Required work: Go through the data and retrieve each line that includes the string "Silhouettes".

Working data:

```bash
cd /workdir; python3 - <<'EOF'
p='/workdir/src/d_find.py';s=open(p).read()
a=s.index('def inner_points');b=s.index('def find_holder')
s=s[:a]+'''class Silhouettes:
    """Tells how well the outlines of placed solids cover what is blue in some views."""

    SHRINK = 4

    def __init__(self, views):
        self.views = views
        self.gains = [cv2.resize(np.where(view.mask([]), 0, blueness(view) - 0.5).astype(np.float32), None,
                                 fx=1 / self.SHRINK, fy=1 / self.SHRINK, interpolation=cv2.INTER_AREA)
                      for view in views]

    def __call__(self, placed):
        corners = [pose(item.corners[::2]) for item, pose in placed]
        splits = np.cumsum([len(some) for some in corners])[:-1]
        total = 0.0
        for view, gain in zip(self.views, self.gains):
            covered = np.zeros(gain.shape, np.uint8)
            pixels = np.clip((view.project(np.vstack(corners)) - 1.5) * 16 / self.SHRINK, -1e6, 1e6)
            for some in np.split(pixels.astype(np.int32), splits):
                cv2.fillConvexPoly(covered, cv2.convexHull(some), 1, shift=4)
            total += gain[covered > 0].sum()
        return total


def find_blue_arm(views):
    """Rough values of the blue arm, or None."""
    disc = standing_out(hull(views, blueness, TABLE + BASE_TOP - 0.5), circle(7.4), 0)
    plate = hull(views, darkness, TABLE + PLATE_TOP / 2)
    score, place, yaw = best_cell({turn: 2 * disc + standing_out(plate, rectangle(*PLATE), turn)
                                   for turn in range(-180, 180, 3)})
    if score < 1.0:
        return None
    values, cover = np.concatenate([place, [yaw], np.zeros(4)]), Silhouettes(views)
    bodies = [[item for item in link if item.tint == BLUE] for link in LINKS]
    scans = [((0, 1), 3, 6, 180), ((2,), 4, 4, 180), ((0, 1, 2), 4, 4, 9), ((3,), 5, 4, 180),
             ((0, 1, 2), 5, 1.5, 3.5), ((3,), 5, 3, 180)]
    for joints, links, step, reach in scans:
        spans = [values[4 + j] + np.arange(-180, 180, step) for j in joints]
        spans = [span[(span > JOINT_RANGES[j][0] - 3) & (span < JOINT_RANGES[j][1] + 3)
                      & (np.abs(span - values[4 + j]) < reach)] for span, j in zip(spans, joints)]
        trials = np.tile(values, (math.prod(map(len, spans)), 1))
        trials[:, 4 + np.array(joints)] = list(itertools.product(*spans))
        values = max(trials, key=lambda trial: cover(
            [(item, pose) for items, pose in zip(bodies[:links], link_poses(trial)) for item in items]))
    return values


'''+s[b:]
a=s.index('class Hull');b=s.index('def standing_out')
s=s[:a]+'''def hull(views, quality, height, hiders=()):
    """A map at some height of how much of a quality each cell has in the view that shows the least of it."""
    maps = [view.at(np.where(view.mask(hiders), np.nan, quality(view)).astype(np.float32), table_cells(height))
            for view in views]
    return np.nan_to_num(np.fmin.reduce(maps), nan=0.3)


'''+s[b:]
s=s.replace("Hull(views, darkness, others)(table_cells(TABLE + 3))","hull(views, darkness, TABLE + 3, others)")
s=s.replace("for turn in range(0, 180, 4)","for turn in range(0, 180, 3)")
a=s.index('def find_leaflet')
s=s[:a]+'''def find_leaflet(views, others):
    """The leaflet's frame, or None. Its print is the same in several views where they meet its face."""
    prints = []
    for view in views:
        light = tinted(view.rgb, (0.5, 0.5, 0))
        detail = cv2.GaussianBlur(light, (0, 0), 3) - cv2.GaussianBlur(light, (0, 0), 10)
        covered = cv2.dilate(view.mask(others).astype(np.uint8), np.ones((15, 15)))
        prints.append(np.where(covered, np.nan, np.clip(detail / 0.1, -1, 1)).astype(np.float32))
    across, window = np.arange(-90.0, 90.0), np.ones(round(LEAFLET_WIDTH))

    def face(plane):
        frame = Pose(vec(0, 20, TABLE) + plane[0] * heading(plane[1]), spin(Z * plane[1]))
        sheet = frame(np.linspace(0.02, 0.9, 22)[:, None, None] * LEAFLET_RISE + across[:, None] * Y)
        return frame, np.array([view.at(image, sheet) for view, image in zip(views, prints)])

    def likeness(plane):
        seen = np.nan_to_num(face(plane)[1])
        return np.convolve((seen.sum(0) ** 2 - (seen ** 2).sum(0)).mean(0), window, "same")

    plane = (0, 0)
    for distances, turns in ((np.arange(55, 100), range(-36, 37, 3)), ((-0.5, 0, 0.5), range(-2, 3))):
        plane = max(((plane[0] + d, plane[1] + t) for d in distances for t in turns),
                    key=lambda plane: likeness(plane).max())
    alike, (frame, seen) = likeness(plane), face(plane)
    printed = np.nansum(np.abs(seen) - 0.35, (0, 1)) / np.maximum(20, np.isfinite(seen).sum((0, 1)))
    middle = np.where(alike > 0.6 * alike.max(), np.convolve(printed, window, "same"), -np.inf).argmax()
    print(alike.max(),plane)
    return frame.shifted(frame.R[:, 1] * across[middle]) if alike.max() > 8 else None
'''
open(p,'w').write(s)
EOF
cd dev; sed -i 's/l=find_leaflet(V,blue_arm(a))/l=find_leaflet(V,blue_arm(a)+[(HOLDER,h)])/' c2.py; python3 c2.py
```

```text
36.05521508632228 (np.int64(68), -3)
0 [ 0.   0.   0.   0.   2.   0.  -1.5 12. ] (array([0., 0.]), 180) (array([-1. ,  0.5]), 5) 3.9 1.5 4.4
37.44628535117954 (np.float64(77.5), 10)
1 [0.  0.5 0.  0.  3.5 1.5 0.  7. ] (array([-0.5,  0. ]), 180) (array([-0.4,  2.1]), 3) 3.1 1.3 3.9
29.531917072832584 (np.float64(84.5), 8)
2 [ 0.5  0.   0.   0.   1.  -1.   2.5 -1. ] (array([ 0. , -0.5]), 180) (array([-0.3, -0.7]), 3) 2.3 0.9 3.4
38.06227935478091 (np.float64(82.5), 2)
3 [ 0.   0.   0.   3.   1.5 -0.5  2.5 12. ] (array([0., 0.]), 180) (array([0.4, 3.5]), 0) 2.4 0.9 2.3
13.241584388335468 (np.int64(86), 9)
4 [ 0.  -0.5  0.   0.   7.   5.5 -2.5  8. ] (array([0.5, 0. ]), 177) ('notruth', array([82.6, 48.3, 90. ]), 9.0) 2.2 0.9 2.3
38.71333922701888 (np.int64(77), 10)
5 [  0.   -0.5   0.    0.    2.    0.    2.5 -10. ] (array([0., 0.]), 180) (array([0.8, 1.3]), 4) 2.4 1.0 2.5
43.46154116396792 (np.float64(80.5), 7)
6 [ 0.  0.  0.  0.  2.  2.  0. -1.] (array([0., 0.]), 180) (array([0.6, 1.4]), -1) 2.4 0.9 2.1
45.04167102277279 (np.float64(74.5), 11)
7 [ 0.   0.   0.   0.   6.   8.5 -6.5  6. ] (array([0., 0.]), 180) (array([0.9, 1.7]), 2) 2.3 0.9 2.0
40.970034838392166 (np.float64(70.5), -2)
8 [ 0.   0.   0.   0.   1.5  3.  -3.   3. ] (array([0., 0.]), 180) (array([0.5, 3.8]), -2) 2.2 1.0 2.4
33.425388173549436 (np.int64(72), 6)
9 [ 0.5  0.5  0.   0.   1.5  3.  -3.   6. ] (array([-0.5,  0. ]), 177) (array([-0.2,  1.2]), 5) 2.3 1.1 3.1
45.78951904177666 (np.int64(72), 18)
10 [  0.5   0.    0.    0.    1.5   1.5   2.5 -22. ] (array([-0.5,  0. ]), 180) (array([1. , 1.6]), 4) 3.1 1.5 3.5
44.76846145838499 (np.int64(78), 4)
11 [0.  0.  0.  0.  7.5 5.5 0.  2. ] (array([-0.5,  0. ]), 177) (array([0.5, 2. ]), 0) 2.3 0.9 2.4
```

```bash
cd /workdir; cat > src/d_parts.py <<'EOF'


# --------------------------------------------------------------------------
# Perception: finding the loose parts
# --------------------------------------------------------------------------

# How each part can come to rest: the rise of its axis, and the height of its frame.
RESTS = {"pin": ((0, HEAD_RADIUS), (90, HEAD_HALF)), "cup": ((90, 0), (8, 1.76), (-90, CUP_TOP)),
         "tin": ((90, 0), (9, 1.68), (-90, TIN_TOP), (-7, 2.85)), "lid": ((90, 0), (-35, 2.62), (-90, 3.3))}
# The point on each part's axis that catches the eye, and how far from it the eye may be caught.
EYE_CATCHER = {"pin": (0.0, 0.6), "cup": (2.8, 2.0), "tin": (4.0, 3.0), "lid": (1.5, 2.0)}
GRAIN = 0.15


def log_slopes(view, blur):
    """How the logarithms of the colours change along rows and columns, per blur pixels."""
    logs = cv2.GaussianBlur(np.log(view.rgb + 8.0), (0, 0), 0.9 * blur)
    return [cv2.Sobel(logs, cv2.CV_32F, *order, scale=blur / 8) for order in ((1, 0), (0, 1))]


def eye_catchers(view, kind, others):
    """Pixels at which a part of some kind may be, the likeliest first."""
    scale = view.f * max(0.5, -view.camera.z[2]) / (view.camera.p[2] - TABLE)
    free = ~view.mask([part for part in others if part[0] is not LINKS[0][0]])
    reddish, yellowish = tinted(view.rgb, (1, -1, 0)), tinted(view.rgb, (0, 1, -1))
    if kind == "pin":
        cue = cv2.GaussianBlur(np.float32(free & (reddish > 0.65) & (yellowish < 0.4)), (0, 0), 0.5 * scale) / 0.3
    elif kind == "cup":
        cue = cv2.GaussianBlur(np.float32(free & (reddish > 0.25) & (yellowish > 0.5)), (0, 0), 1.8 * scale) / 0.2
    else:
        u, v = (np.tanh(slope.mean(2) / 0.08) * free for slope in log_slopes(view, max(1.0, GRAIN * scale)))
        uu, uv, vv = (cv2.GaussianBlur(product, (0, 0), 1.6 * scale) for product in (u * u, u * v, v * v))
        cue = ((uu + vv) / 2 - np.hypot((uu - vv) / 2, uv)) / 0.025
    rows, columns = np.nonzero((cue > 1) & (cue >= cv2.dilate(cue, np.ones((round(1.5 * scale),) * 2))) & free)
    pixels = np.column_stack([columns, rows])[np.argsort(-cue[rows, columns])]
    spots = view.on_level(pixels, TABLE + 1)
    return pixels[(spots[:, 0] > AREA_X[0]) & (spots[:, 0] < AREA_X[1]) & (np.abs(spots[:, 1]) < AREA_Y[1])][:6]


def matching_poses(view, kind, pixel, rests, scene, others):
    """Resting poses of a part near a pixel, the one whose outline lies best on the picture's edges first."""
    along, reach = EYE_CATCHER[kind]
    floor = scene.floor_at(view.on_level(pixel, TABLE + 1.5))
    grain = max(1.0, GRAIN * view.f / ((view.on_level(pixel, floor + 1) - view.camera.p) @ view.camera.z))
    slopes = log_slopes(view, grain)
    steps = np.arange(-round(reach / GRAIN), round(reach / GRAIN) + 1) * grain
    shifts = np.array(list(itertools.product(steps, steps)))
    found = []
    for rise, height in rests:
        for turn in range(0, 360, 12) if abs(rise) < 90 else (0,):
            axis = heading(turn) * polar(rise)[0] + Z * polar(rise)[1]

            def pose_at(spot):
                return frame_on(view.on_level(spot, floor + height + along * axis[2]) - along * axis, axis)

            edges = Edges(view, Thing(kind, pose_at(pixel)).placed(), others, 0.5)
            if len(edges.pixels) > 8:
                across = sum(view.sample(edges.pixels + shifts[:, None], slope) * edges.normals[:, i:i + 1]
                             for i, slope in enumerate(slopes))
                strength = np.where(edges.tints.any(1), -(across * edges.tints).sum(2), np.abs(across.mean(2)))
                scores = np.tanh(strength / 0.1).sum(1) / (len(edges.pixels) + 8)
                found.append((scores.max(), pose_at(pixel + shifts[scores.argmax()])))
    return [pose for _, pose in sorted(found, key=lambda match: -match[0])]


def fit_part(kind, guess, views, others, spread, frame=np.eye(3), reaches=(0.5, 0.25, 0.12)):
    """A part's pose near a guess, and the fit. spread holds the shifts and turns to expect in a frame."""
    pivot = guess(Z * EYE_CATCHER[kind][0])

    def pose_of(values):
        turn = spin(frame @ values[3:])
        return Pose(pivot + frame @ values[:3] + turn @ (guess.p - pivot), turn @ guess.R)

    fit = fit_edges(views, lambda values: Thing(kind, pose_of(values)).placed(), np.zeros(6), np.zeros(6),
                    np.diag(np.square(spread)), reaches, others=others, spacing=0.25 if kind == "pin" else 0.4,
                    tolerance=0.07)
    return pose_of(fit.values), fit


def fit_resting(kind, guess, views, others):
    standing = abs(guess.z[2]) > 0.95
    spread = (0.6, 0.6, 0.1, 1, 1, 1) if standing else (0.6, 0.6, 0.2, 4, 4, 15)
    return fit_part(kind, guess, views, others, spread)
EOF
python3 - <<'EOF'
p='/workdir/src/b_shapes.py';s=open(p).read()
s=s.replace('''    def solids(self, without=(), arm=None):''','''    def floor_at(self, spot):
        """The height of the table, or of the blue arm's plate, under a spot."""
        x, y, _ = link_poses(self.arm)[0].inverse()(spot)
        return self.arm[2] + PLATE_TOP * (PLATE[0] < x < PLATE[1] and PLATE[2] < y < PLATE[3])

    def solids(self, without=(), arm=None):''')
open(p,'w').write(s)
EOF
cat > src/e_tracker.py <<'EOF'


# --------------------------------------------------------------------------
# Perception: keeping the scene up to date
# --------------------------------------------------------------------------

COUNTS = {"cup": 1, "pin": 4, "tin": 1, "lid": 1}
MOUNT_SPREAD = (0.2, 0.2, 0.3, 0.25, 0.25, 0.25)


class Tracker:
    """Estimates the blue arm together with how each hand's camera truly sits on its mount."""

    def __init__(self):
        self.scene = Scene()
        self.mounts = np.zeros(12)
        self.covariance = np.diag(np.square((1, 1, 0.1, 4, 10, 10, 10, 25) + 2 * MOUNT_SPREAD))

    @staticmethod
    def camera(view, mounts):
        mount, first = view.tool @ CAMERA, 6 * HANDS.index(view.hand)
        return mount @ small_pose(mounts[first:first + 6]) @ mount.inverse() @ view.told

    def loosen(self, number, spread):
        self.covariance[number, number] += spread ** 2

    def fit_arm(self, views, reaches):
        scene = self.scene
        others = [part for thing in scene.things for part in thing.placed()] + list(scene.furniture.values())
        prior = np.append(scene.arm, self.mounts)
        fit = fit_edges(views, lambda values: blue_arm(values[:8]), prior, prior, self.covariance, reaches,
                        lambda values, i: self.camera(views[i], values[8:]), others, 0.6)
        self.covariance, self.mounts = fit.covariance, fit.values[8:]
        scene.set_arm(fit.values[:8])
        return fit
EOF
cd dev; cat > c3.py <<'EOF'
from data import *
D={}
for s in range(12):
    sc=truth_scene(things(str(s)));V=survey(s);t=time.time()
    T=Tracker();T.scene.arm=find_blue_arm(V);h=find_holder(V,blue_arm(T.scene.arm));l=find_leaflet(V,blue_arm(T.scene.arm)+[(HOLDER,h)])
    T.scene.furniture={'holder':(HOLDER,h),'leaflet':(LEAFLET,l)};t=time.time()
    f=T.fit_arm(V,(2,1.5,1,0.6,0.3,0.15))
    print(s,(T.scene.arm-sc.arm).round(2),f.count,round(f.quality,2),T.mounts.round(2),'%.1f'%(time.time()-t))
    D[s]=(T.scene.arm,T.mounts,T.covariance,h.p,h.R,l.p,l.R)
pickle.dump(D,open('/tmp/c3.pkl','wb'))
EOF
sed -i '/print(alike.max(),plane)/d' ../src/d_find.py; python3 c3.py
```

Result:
s=s[:a]+'''class Silhouettes:
    values, cover = np.concatenate([place, [yaw], np.zeros(4)]), Silhouettes(views)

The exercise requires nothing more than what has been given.